Little Brown Bear
- Author: Claude Lebrun Danièle Bour
- Language: French
- Publication date: 1975
- Publication place: France

= Little Brown Bear (book series) =

Little Brown Bear (French: Petit Ours Brun) is a series of short illustrated stories for children telling the story of a brown bear cub surrounded by its parents. It began appearing in 1975 in Pomme d'Api magazine and in picture book form published by Bayard. It was created by Claude Lebrun and illustrated by Danièle Bour. Various writers have succeeded its creator, including Marie Aubinais.

The series has spawned three animated series and a musical.

== History ==
The character of Little Brown Bear was created in the 1970s by Claude Lebrun, a literature teacher at the Chateaubriand high school in Rennes, who was tired of telling her children classic tales. She quickly contacted the children's magazine Pomme d'Api and suggested the story of a bear who makes good resolutions for his third birthday: get dressed alone, set the table, go to the potty. The positive reactions of readers delighted with this story led to the character's continued existence. He was reworked by the editorial staff with psychologists, focusing on his private life, a novelty at the time, dominated by adventure stories and humorous characters. Between 1975 and the early 1980s, Claude Lebrun published around forty of these stories, all illustrated by the artist Danièle Bour, who used a refined, colorful design that was easy for young children to read. In the 1980s, the series was almost discontinued. However, from 1984, Marie Aubinais succeeded Claude Lebrun as screenwriter of Little Brown Bear, who returned to his job as a teacher.

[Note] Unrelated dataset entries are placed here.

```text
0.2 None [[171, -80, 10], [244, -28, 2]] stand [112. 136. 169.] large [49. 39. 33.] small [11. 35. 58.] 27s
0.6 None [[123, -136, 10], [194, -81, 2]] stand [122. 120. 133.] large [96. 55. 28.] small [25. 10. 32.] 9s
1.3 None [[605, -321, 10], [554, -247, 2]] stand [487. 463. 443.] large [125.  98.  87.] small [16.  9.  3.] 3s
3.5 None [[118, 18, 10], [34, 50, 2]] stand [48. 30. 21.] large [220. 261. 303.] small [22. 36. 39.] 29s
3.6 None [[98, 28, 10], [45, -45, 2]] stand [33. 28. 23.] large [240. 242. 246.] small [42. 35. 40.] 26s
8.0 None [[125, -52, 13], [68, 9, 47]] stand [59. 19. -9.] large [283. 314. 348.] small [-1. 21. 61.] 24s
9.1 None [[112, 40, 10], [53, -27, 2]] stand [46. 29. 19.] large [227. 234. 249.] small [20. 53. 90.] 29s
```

== Little Brown Bear outside of literature ==
Several TV series feature the character Little Brown Bear. The first, called Little Brown Bear, was in 1988 (100 episodes), the second, called The Adventures of Little Brown Bear, was in 2003 (52 episodes), and the third, called Little Brown Bear or Little Brown Bear 3D, was in 2018 (52 episodes).

The firm opposition between the genders, between a masculine exterior space and a feminine domestic space, as well as a reduced vision of intimate love are highlighted for the second series.

In 2007 Bayard asked YouTube to remove the videos of Little Brown Bear that the sharing site was broadcasting without authorization. With no response from YouTube, Bayard took the matter to court. In 2009, YouTube was ordered to pay 60,000 euros to Bayard Presse for having broadcast Petit Ours Brun without authorization and having taken time to remove it.

There is a Little Brown Bear musical created in 2016, as well as numerous derivative products (puzzles, dishes, sheets, stuffed animals, etc.).